There are also planned city walks, community learning possibilities and other collateral programs that are of interest to the large number of visitors that are coming from outside the city to partake in the celebrations.

Experimenter functions in two cities — Mumbai and Calcutta. How do you think the artscape has changed or evolved in these last 15 years? Is there anything that Calcutta needs to learn from Mumbai or vice versa?

We feel both cities have deep and layered histories and are amalgamations of multi-cultural influences over time. As a result, they both have great institutions and communities that have so much to learn from each other. While the audiences in Calcutta are active and are unhesitating to ask difficult questions, the energy and inquisitiveness in the audiences of Mumbai are unmatched. The arts landscape has continued to evolve albeit at different paces in both Calcutta and Mumbai and new spaces and new models of showing work have emerged, collaborative initiatives have evolved and artist-run spaces have also grown tremendously.

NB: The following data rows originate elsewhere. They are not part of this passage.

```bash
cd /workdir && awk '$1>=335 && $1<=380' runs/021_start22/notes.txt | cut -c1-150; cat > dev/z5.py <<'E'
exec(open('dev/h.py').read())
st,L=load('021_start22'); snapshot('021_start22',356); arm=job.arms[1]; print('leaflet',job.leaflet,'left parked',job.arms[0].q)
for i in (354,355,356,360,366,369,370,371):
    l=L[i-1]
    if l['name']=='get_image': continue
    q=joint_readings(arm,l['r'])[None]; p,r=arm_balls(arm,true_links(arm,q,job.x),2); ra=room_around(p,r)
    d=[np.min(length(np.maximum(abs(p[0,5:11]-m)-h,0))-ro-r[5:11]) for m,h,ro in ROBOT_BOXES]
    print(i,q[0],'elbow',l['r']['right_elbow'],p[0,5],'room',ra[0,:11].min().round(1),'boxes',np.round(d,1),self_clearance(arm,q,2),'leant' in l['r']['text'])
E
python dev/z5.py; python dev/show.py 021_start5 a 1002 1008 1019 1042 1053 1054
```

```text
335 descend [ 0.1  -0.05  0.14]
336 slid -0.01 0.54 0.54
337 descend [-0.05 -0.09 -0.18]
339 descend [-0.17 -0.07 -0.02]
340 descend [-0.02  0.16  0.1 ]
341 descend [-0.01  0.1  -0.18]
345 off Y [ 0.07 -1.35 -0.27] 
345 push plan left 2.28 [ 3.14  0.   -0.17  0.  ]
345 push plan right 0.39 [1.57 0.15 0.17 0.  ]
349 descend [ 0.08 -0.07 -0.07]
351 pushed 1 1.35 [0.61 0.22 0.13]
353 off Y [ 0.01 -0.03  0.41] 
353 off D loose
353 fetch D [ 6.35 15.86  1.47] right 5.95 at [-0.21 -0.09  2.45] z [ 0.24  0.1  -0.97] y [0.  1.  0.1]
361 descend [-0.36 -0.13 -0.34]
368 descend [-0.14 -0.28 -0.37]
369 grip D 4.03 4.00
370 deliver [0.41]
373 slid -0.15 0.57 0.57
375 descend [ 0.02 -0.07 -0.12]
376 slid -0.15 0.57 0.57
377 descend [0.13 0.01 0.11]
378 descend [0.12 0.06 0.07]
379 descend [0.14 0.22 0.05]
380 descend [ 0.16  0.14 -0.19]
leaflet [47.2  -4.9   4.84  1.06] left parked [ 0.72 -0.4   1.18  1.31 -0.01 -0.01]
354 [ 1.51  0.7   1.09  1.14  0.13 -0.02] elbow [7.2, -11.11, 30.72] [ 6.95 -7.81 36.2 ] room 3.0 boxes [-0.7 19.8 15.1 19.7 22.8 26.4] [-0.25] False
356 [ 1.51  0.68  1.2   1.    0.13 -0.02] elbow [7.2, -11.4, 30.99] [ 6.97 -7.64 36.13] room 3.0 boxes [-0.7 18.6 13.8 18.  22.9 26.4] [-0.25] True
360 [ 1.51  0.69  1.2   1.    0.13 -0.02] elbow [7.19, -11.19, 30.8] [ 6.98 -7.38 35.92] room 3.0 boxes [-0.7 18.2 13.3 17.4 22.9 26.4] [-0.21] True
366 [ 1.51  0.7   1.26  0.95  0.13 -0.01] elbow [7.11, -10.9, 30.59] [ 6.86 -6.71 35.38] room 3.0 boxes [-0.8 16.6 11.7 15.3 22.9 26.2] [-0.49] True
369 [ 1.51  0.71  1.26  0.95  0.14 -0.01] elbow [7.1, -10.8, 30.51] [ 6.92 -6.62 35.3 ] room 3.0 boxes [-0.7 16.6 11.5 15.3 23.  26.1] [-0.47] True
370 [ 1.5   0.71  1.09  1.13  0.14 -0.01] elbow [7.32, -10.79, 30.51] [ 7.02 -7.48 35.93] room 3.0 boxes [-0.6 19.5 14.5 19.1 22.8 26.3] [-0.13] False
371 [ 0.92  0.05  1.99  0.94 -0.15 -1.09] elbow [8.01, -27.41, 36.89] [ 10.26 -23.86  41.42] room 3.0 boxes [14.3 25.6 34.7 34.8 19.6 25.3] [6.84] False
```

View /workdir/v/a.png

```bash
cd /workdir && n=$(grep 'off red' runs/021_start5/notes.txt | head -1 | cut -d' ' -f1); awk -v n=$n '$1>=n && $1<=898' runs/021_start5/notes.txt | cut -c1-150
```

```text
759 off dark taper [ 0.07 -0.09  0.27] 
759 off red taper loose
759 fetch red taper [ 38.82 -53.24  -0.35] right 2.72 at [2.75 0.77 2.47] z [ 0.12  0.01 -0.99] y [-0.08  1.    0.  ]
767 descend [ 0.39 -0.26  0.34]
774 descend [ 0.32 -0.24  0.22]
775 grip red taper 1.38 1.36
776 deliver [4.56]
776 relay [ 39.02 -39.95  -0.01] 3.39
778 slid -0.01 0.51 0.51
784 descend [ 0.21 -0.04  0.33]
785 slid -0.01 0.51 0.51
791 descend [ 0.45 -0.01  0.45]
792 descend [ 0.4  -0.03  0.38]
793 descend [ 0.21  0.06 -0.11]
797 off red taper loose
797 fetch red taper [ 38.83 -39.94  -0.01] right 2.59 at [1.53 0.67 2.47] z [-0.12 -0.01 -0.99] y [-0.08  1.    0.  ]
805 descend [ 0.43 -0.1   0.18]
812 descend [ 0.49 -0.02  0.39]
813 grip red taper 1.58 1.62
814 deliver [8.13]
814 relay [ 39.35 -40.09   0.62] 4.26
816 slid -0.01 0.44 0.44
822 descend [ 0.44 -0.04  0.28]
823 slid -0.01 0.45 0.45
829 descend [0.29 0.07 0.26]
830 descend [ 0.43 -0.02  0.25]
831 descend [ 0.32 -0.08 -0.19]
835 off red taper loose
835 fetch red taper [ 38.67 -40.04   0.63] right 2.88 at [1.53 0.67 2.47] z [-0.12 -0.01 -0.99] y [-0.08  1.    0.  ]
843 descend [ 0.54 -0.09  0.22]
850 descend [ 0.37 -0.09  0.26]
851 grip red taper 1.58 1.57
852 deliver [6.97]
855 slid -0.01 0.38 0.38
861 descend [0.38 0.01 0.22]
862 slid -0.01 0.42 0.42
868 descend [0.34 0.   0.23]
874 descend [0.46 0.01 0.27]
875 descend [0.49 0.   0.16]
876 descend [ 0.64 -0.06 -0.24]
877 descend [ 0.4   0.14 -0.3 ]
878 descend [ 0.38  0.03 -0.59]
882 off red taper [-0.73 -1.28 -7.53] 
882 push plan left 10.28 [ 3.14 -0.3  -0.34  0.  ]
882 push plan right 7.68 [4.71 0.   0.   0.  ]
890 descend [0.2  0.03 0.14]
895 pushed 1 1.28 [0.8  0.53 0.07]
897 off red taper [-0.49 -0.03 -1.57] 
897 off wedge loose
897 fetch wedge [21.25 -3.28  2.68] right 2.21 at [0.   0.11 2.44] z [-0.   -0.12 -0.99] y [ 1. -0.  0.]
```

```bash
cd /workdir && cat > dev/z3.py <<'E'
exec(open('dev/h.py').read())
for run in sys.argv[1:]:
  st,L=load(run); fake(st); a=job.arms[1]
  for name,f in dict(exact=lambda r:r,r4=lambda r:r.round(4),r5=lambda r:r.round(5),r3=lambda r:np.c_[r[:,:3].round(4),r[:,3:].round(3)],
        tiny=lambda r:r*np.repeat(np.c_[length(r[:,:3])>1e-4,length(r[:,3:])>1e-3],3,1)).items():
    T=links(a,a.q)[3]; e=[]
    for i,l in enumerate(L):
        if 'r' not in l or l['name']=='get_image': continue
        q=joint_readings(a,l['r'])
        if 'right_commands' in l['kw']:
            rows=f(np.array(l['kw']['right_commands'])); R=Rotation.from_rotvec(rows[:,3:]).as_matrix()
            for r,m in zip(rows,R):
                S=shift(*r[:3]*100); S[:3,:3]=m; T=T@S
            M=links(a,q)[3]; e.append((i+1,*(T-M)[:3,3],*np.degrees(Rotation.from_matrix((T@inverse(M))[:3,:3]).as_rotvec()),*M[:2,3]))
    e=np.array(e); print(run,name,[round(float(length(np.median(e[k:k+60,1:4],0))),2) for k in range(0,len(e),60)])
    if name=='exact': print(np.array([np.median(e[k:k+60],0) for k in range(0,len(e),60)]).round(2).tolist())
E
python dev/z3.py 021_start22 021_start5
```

Moving ahead, what are your plans?

We will continue to do what we do with a single-minded focus, embedding our programme in our galleries and the public space in the cities we have our galleries in and beyond. We have an ambitious programming calendar across the three galleries and an extensive calendar with seven international fairs this year. We have a very active programme for our Learning Programme Foundation as well as the Curators’ Hub later this year. Many of our artists are going to have major institutional exhibitions this year as well as are part of major international exhibitions. We feel we are on the next phase of our journey with the gallery already based on deeply entrenched programming of the past and current year.